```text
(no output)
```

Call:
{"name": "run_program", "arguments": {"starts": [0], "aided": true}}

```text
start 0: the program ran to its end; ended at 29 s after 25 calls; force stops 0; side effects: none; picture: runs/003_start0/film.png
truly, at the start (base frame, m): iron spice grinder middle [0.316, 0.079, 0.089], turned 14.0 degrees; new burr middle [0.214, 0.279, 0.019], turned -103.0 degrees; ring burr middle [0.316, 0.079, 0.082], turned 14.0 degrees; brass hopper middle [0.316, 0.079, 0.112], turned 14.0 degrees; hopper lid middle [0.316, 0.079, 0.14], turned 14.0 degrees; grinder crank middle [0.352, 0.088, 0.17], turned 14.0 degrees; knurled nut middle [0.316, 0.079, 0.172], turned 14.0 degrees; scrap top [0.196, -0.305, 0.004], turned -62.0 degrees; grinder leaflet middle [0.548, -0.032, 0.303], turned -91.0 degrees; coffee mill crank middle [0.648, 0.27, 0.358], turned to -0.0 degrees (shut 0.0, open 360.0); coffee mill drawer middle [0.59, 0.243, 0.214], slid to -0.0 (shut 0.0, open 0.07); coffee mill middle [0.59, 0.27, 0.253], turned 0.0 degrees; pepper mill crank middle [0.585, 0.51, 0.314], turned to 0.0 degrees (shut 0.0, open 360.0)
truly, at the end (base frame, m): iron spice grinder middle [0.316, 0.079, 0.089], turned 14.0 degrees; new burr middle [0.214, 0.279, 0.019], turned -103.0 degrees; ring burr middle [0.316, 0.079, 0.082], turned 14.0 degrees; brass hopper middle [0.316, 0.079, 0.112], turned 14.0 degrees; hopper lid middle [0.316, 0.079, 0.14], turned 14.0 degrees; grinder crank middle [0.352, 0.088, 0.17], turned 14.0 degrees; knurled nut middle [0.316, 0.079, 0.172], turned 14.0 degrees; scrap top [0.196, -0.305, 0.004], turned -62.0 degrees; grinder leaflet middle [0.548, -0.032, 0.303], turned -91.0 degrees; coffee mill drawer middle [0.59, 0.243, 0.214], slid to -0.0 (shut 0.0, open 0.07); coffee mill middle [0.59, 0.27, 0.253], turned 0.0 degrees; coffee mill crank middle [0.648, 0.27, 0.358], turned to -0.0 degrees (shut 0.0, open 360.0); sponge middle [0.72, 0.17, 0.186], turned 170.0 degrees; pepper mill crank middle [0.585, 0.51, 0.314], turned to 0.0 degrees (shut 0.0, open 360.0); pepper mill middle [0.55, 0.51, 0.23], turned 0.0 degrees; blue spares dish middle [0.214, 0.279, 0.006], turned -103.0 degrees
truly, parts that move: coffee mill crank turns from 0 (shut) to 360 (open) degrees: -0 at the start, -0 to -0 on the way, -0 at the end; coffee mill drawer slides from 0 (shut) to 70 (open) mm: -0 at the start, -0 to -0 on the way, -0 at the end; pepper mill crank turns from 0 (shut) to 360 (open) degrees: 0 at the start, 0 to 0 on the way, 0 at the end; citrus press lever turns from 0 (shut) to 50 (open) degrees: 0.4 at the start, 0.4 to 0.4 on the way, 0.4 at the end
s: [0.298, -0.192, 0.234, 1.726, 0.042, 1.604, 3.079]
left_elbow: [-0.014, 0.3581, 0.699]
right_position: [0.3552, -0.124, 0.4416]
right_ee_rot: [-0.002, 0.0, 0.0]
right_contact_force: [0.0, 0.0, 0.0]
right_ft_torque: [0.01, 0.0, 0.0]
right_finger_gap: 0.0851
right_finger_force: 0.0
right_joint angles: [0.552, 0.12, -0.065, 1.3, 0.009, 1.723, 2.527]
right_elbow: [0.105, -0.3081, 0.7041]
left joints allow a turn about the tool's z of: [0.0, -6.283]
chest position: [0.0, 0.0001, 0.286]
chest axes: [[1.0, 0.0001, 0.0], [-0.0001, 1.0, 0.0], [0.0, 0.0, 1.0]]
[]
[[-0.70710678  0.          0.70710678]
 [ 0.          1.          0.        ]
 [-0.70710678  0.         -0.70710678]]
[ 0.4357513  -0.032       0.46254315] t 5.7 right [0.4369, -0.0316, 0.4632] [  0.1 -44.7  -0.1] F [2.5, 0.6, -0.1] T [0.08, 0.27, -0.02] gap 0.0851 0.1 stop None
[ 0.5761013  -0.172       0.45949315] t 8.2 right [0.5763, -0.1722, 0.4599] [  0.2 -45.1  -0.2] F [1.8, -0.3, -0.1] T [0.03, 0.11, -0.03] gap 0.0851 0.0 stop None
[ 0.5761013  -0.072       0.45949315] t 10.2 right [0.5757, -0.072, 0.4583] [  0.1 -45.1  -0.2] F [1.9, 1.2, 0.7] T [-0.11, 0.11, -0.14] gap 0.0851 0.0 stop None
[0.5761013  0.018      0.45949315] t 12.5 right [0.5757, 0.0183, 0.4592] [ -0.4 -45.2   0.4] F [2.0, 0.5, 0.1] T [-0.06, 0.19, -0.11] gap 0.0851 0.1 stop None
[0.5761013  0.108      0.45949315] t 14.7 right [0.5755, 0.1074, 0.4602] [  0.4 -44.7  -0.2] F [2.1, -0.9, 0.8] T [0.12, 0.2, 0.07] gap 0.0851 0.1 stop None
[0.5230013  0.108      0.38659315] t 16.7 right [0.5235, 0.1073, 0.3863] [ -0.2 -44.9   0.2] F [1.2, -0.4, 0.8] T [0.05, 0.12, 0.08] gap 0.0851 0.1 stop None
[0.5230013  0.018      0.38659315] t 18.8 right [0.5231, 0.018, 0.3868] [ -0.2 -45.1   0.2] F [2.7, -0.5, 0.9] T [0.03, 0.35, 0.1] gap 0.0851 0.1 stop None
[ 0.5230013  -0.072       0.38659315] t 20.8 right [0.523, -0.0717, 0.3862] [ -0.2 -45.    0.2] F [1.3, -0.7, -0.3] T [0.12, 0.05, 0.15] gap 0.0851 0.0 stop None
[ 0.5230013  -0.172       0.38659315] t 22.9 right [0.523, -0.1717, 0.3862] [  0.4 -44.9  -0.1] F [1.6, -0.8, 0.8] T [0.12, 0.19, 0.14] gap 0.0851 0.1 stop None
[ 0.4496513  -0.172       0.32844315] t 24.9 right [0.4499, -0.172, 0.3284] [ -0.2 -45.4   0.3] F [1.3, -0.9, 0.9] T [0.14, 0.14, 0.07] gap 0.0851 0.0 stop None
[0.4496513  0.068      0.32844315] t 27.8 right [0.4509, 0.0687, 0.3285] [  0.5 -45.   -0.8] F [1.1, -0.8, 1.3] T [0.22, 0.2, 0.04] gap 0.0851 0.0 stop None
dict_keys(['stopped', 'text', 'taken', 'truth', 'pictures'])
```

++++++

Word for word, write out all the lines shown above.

```text
(no output)
```

Call:
{"name": "run_program", "arguments": {"starts": [0], "aided": true}}

```text
start 0: the program ran to its end; ended at 29 s after 25 calls; force stops 0; side effects: none; picture: runs/003_start0/film.png
truly, at the start (base frame, m): iron spice grinder middle [0.316, 0.079, 0.089], turned 14.0 degrees; new burr middle [0.214, 0.279, 0.019], turned -103.0 degrees; ring burr middle [0.316, 0.079, 0.082], turned 14.0 degrees; brass hopper middle [0.316, 0.079, 0.112], turned 14.0 degrees; hopper lid middle [0.316, 0.079, 0.14], turned 14.0 degrees; grinder crank middle [0.352, 0.088, 0.17], turned 14.0 degrees; knurled nut middle [0.316, 0.079, 0.172], turned 14.0 degrees; scrap top [0.196, -0.305, 0.004], turned -62.0 degrees; grinder leaflet middle [0.548, -0.032, 0.303], turned -91.0 degrees; coffee mill crank middle [0.648, 0.27, 0.358], turned to -0.0 degrees (shut 0.0, open 360.0); coffee mill drawer middle [0.59, 0.243, 0.214], slid to -0.0 (shut 0.0, open 0.07); coffee mill middle [0.59, 0.27, 0.253], turned 0.0 degrees; pepper mill crank middle [0.585, 0.51, 0.314], turned to 0.0 degrees (shut 0.0, open 360.0)
truly, at the end (base frame, m): iron spice grinder middle [0.316, 0.079, 0.089], turned 14.0 degrees; new burr middle [0.214, 0.279, 0.019], turned -103.0 degrees; ring burr middle [0.316, 0.079, 0.082], turned 14.0 degrees; brass hopper middle [0.316, 0.079, 0.112], turned 14.0 degrees; hopper lid middle [0.316, 0.079, 0.14], turned 14.0 degrees; grinder crank middle [0.352, 0.088, 0.17], turned 14.0 degrees; knurled nut middle [0.316, 0.079, 0.172], turned 14.0 degrees; scrap top [0.196, -0.305, 0.004], turned -62.0 degrees; grinder leaflet middle [0.548, -0.032, 0.303], turned -91.0 degrees; coffee mill drawer middle [0.59, 0.243, 0.214], slid to -0.0 (shut 0.0, open 0.07); coffee mill middle [0.59, 0.27, 0.253], turned 0.0 degrees; coffee mill crank middle [0.648, 0.27, 0.358], turned to -0.0 degrees (shut 0.0, open 360.0); sponge middle [0.72, 0.17, 0.186], turned 170.0 degrees; pepper mill crank middle [0.585, 0.51, 0.314], turned to 0.0 degrees (shut 0.0, open 360.0); pepper mill middle [0.55, 0.51, 0.23], turned 0.0 degrees; blue spares dish middle [0.214, 0.279, 0.006], turned -103.0 degrees
truly, parts that move: coffee mill crank turns from 0 (shut) to 360 (open) degrees: -0 at the start, -0 to -0 on the way, -0 at the end; coffee mill drawer slides from 0 (shut) to 70 (open) mm: -0 at the start, -0 to -0 on the way, -0 at the end; pepper mill crank turns from 0 (shut) to 360 (open) degrees: 0 at the start, 0 to 0 on the way, 0 at the end; citrus press lever turns from 0 (shut) to 50 (open) degrees: 0.4 at the start, 0.4 to 0.4 on the way, 0.4 at the end
s: [0.298, -0.192, 0.234, 1.726, 0.042, 1.604, 3.079]
left_elbow: [-0.014, 0.3581, 0.699]
right_position: [0.3552, -0.124, 0.4416]
right_ee_rot: [-0.002, 0.0, 0.0]
right_contact_force: [0.0, 0.0, 0.0]
right_ft_torque: [0.01, 0.0, 0.0]
right_finger_gap: 0.0851
right_finger_force: 0.0
right_joint angles: [0.552, 0.12, -0.065, 1.3, 0.009, 1.723, 2.527]
right_elbow: [0.105, -0.3081, 0.7041]
left joints allow a turn about the tool's z of: [0.0, -6.283]
chest position: [0.0, 0.0001, 0.286]
chest axes: [[1.0, 0.0001, 0.0], [-0.0001, 1.0, 0.0], [0.0, 0.0, 1.0]]
[]
[[-0.70710678  0.          0.70710678]
 [ 0.          1.          0.        ]
 [-0.70710678  0.         -0.70710678]]
[ 0.4357513  -0.032       0.46254315] t 5.7 right [0.4369, -0.0316, 0.4632] [  0.1 -44.7  -0.1] F [2.5, 0.6, -0.1] T [0.08, 0.27, -0.02] gap 0.0851 0.1 stop None
[ 0.5761013  -0.172       0.45949315] t 8.2 right [0.5763, -0.1722, 0.4599] [  0.2 -45.1  -0.2] F [1.8, -0.3, -0.1] T [0.03, 0.11, -0.03] gap 0.0851 0.0 stop None
[ 0.5761013  -0.072       0.45949315] t 10.2 right [0.5757, -0.072, 0.4583] [  0.1 -45.1  -0.2] F [1.9, 1.2, 0.7] T [-0.11, 0.11, -0.14] gap 0.0851 0.0 stop None
[0.5761013  0.018      0.45949315] t 12.5 right [0.5757, 0.0183, 0.4592] [ -0.4 -45.2   0.4] F [2.0, 0.5, 0.1] T [-0.06, 0.19, -0.11] gap 0.0851 0.1 stop None
[0.5761013  0.108      0.45949315] t 14.7 right [0.5755, 0.1074, 0.4602] [  0.4 -44.7  -0.2] F [2.1, -0.9, 0.8] T [0.12, 0.2, 0.07] gap 0.0851 0.1 stop None
[0.5230013  0.108      0.38659315] t 16.7 right [0.5235, 0.1073, 0.3863] [ -0.2 -44.9   0.2] F [1.2, -0.4, 0.8] T [0.05, 0.12, 0.08] gap 0.0851 0.1 stop None
[0.5230013  0.018      0.38659315] t 18.8 right [0.5231, 0.018, 0.3868] [ -0.2 -45.1   0.2] F [2.7, -0.5, 0.9] T [0.03, 0.35, 0.1] gap 0.0851 0.1 stop None
[ 0.5230013  -0.072       0.38659315] t 20.8 right [0.523, -0.0717, 0.3862] [ -0.2 -45.    0.2] F [1.3, -0.7, -0.3] T [0.12, 0.05, 0.15] gap 0.0851 0.0 stop None
[ 0.5230013  -0.172       0.38659315] t 22.9 right [0.523, -0.1717, 0.3862] [  0.4 -44.9  -0.1] F [1.6, -0.8, 0.8] T [0.12, 0.19, 0.14] gap 0.0851 0.1 stop None
[ 0.4496513  -0.172       0.32844315] t 24.9 right [0.4499, -0.172, 0.3284] [ -0.2 -45.4   0.3] F [1.3, -0.9, 0.9] T [0.14, 0.14, 0.07] gap 0.0851 0.0 stop None
[0.4496513  0.068      0.32844315] t 27.8 right [0.4509, 0.0687, 0.3285] [  0.5 -45.   -0.8] F [1.1, -0.8, 1.3] T [0.22, 0.2, 0.04] gap 0.0851 0.0 stop None
dict_keys(['stopped', 'text', 'taken', 'truth', 'pictures'])
```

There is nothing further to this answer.